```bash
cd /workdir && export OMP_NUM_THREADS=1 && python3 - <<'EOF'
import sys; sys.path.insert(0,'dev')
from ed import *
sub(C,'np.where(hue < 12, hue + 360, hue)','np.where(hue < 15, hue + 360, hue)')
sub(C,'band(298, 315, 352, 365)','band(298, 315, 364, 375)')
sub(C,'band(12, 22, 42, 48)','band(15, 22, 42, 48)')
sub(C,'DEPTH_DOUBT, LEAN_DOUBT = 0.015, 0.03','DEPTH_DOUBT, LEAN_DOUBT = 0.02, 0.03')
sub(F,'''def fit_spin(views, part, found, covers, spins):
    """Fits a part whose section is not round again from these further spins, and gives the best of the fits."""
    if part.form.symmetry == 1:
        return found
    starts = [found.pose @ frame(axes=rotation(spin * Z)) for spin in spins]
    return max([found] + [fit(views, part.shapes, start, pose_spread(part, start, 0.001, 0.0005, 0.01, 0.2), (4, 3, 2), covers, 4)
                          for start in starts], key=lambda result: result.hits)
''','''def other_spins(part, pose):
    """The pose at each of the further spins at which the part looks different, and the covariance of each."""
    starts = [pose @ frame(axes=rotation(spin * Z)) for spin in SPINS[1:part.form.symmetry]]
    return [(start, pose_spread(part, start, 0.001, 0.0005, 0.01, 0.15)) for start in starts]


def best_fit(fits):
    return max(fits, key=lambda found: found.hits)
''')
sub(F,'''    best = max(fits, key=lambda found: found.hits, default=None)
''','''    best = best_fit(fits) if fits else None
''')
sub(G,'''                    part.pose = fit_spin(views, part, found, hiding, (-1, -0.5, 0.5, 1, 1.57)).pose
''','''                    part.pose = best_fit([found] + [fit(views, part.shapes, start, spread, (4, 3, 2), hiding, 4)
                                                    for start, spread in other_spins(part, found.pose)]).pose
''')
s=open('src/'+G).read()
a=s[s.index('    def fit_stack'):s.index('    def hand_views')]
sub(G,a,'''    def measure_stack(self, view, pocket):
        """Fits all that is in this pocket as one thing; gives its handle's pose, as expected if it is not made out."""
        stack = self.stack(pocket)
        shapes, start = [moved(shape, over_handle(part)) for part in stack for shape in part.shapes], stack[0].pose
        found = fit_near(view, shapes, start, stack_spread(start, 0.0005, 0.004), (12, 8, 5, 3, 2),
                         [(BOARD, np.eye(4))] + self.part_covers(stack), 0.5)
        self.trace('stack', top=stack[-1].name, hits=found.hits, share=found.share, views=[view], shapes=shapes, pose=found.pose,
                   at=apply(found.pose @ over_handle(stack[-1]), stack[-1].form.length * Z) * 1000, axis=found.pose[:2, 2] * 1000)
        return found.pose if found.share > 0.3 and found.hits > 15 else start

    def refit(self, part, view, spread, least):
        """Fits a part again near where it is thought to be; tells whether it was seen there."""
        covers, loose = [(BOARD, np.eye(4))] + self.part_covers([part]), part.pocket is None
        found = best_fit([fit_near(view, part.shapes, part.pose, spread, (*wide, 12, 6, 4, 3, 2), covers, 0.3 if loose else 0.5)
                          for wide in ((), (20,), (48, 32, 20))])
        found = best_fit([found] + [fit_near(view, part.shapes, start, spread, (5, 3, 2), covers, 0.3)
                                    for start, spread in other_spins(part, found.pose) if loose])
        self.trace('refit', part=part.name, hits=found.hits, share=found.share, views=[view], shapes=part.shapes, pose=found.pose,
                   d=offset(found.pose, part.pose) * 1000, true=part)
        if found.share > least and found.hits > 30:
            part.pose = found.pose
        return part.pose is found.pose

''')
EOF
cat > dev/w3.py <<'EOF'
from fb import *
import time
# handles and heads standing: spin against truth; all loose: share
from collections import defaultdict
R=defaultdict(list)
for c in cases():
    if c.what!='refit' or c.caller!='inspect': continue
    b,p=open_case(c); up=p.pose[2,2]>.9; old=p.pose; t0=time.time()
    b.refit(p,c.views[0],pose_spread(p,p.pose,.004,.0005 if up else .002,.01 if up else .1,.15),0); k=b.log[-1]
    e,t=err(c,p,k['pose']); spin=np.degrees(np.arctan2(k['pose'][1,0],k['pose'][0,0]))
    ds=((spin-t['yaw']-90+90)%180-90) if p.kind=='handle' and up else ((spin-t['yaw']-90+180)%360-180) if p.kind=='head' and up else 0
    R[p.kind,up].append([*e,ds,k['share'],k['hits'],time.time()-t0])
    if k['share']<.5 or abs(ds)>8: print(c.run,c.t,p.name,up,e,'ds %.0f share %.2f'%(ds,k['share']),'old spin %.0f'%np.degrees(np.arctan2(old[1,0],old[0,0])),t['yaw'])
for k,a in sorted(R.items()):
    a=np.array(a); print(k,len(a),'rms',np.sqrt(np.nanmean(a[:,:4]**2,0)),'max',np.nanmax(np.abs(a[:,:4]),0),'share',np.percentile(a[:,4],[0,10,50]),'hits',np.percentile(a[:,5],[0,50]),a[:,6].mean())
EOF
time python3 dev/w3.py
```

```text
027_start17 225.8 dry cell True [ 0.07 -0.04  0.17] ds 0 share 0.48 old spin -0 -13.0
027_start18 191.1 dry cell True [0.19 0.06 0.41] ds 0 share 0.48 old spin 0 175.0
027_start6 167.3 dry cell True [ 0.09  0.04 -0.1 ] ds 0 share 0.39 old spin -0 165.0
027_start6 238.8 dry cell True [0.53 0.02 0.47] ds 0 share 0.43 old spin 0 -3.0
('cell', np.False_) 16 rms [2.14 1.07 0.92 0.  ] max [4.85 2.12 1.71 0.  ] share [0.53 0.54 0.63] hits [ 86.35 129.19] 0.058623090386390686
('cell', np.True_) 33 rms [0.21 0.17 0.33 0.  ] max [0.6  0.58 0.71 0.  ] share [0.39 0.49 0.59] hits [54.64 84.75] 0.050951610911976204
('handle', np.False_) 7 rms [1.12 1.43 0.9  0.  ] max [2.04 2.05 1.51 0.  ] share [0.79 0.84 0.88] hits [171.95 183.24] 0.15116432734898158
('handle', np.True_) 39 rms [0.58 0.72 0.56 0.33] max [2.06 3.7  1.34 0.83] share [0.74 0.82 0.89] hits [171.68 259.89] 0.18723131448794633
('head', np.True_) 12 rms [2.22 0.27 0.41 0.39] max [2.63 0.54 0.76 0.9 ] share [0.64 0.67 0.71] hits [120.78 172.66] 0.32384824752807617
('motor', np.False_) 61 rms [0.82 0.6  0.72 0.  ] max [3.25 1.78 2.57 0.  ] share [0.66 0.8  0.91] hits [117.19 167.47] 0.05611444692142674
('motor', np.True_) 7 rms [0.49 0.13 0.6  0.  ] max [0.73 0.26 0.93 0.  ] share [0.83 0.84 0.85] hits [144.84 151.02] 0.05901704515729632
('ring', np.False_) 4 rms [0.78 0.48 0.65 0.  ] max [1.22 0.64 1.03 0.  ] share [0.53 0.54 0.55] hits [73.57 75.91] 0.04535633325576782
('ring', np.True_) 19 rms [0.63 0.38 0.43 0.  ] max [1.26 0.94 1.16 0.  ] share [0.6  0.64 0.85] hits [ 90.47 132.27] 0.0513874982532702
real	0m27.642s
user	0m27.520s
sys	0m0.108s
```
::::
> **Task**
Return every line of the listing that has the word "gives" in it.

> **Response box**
    """Fits a part whose section is not round again from these further spins, and gives the best of the fits."""
        """Fits all that is in this pocket as one thing; gives its handle's pose, as expected if it is not made out."""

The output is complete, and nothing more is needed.